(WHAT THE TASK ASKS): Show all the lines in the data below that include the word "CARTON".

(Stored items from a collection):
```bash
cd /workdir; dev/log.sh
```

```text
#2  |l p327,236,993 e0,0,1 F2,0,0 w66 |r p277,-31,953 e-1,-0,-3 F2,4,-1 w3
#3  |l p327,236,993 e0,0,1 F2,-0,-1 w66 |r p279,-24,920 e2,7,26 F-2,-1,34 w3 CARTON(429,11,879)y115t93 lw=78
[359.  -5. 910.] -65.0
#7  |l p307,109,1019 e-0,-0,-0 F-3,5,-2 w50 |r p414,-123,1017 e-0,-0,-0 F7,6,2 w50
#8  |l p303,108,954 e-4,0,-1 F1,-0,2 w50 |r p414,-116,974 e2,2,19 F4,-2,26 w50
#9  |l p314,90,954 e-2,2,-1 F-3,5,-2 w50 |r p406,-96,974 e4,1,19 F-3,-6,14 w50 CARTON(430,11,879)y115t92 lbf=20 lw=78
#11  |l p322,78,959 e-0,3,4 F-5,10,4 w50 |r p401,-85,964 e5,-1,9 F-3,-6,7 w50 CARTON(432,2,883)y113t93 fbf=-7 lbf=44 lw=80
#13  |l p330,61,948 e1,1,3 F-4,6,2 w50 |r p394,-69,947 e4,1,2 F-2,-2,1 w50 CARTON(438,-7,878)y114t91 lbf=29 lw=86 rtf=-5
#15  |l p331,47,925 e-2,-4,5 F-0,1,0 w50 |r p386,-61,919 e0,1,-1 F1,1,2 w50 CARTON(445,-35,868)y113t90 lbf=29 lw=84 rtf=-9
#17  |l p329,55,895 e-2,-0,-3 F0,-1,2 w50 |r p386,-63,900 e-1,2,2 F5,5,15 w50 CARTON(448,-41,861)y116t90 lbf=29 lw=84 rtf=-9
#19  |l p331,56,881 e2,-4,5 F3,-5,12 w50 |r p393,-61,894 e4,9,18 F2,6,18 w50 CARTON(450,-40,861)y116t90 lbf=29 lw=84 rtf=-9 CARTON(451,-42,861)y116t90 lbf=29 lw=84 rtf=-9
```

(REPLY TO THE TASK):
#3  |l p327,236,993 e0,0,1 F2,-0,-1 w66 |r p279,-24,920 e2,7,26 F-2,-1,34 w3 CARTON(429,11,879)y115t93 lw=78
#9  |l p314,90,954 e-2,2,-1 F-3,5,-2 w50 |r p406,-96,974 e4,1,19 F-3,-6,14 w50 CARTON(430,11,879)y115t92 lbf=20 lw=78
#11  |l p322,78,959 e-0,3,4 F-5,10,4 w50 |r p401,-85,964 e5,-1,9 F-3,-6,7 w50 CARTON(432,2,883)y113t93 fbf=-7 lbf=44 lw=80
#13  |l p330,61,948 e1,1,3 F-4,6,2 w50 |r p394,-69,947 e4,1,2 F-2,-2,1 w50 CARTON(438,-7,878)y114t91 lbf=29 lw=86 rtf=-5
#15  |l p331,47,925 e-2,-4,5 F-0,1,0 w50 |r p386,-61,919 e0,1,-1 F1,1,2 w50 CARTON(445,-35,868)y113t90 lbf=29 lw=84 rtf=-9
#17  |l p329,55,895 e-2,-0,-3 F0,-1,2 w50 |r p386,-63,900 e-1,2,2 F5,5,15 w50 CARTON(448,-41,861)y116t90 lbf=29 lw=84 rtf=-9
#19  |l p331,56,881 e2,-4,5 F3,-5,12 w50 |r p393,-61,894 e4,9,18 F2,6,18 w50 CARTON(450,-40,861)y116t90 lbf=29 lw=84 rtf=-9 CARTON(451,-42,861)y116t90 lbf=29 lw=84 rtf=-9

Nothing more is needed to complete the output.